Генка удивленно заглядывал барану вовнутрь, переводя ошарашенный взгляд на Лешку.
— А где сердце? — спросил он у Лешки.
Лешка тоже заглянул и, озадаченный, уставился на Генку. Так они с минуту стояли и смотрели друг на друга.
— Бессердечный баран, — выдохнул Лешка и накинулся на зятя: — Ты его, обалдуй, вместе с кишками выкинул, и они дружно направились проверять кишки.
— Наконец-то признались, кто они на самом деле, — хохотнул дядя Федя, и уже открывая калитку во двор, крикнул Сергею: — А ты когда приедешь за своим бараном, то приезжай трезвый, а то и барана не найдешь. Вон ловкачи сердце потеряли или головы свои. — И пошел, сутулясь, домой.
Мы с Сергеем закурили и стали смотреть, как два друга патриотично разгребают кишки. Откровенно говоря, я и сам не понял, куда подевалось сердце. В анатомии баранов я был слаб.
Друзья вернулись к барану, все испачканные дерьмом.
— Ну, куда сердце подевалось? — не унимался Лешка. Он раздвинул живот барана и залез в него вместе с шапкой. Потом догадливо снял шапку и нырнул в брюхо барана снова.

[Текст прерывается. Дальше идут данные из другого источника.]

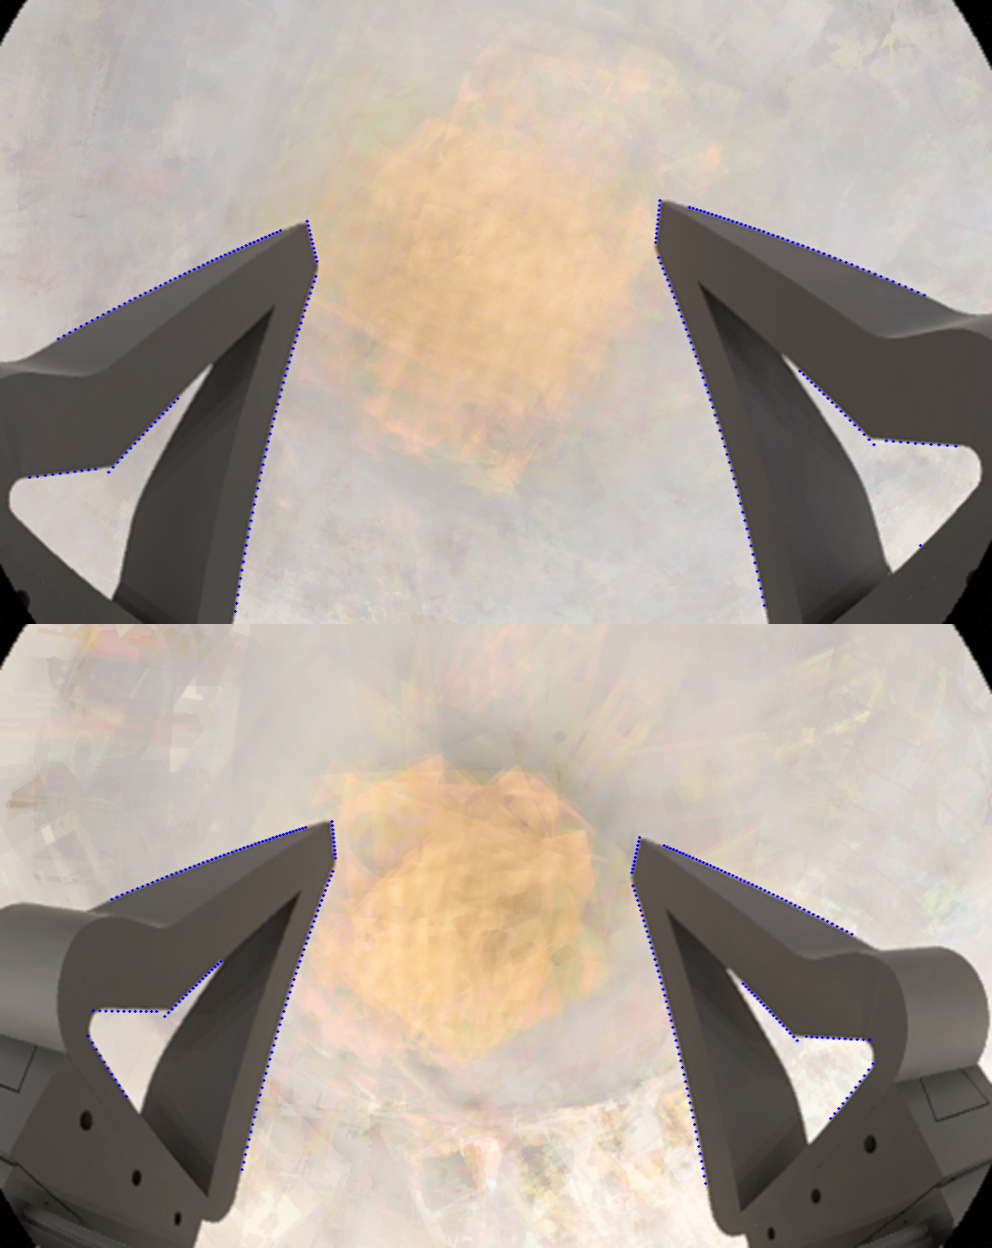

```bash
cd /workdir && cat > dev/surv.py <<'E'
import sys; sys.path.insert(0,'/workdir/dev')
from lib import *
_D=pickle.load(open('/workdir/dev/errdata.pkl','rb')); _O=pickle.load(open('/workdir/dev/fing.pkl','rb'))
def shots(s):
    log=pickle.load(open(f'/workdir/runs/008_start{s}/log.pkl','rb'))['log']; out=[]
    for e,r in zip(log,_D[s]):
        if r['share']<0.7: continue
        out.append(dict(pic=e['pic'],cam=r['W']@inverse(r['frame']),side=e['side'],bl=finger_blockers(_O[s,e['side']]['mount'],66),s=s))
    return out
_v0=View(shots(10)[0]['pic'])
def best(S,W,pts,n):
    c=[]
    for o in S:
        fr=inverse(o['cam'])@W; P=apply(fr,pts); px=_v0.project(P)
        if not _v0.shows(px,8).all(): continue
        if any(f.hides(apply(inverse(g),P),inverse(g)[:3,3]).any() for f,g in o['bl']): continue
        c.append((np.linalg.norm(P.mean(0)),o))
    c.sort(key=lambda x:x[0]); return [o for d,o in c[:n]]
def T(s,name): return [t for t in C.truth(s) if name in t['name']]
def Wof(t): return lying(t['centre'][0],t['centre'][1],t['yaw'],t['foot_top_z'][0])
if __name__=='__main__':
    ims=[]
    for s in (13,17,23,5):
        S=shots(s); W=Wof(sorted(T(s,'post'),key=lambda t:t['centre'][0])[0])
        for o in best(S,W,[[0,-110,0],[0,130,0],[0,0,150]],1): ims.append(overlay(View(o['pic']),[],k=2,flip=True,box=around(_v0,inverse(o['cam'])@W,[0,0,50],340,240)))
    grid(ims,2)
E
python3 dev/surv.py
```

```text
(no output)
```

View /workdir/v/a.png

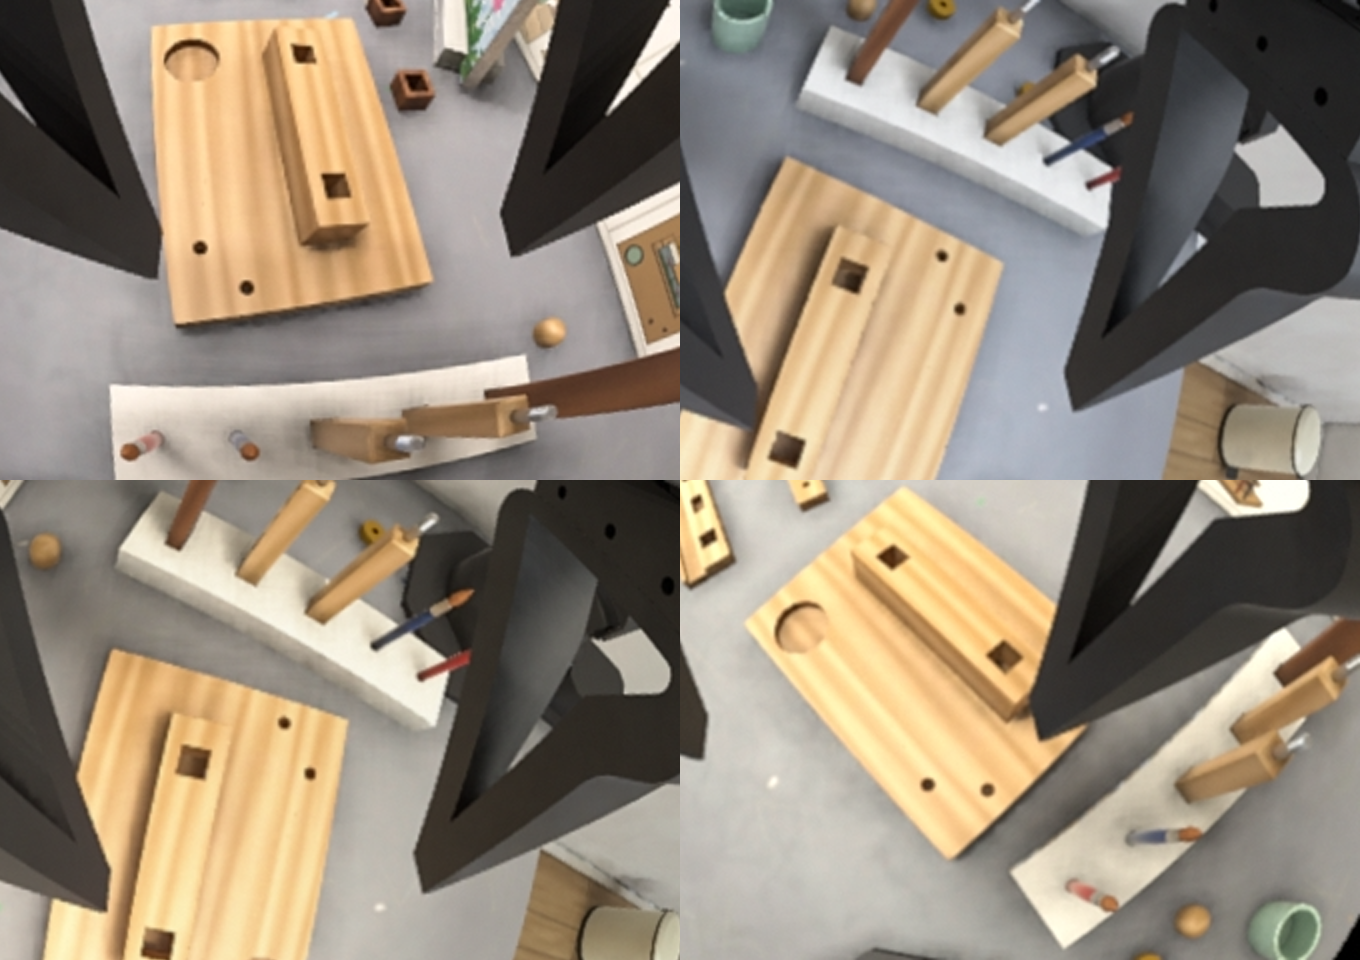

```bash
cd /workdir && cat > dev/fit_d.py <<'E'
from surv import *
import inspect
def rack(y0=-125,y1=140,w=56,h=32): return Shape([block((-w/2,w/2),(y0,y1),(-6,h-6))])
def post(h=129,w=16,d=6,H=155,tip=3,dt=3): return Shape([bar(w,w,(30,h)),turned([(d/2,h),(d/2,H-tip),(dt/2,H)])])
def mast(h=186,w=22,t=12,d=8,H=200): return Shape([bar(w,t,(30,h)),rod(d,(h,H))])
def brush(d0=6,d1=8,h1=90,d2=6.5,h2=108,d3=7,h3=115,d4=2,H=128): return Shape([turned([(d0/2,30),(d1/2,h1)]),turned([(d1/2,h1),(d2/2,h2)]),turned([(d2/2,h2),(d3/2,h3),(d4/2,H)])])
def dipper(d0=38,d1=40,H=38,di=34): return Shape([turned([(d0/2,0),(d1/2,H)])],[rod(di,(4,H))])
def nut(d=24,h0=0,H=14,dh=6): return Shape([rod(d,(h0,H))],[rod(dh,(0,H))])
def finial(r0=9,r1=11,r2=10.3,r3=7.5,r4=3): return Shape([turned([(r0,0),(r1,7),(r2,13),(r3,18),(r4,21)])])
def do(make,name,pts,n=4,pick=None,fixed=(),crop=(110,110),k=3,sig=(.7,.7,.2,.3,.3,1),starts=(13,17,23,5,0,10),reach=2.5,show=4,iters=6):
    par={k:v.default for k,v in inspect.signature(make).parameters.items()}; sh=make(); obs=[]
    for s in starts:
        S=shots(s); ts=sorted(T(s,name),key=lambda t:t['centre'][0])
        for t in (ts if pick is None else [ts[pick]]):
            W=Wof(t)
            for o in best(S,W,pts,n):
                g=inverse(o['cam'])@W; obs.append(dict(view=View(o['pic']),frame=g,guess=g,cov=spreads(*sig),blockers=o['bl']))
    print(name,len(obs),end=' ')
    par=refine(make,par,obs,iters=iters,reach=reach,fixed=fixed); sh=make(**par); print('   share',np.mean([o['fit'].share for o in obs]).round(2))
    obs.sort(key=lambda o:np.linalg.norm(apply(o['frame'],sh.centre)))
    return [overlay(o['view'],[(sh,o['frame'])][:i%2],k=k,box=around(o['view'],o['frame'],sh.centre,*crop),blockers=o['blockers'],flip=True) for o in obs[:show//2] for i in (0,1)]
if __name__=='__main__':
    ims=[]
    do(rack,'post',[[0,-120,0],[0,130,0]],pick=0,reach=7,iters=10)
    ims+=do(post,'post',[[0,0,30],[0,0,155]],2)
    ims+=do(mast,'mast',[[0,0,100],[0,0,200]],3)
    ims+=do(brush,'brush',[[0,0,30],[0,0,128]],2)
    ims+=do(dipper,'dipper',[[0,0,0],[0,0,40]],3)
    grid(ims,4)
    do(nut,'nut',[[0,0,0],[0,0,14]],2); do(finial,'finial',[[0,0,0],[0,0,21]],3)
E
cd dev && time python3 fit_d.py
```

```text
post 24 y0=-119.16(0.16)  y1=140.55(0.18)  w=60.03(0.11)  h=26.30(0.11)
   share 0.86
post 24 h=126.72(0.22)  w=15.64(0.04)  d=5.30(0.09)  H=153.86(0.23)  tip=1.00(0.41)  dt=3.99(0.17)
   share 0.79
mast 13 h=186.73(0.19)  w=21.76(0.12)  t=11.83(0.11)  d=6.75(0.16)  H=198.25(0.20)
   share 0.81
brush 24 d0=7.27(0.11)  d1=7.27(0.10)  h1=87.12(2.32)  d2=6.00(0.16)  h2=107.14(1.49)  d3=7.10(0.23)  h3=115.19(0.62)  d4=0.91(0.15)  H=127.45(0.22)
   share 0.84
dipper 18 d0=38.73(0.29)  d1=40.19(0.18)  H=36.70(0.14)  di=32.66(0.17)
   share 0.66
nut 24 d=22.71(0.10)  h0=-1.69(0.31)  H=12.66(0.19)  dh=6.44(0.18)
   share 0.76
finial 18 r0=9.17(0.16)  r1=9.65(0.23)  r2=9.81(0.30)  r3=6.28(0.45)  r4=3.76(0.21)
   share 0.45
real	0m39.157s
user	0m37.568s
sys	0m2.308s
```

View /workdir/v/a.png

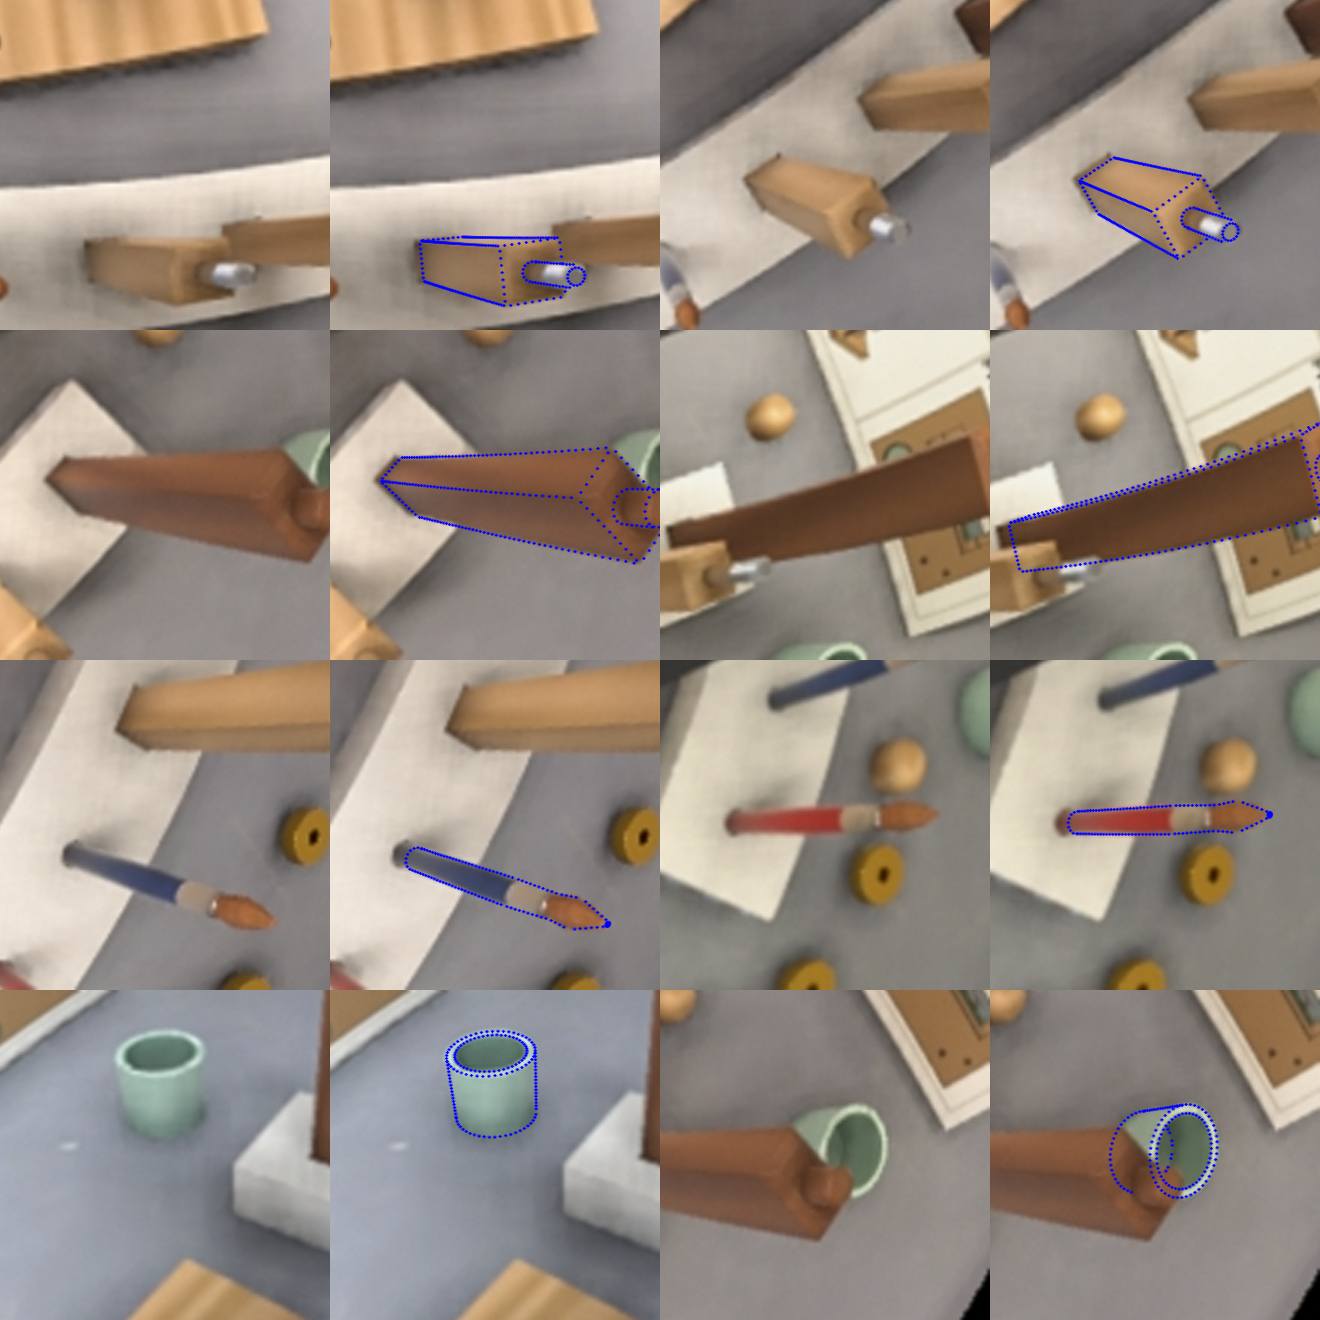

— Ну, где же сердце? — недоумевал он, вытащив голову из брюха и вопрошающе воззрившись на Сережку: — Скажи, дохтор, где у барана сердце, магар поставлю.
— Под левой коленкой правой ноги, — усмехнулся Сергей, вставая и подходя к двум баранам.
Он взял воткнутый в снег нож и полоснул по грудной диафрагме барана.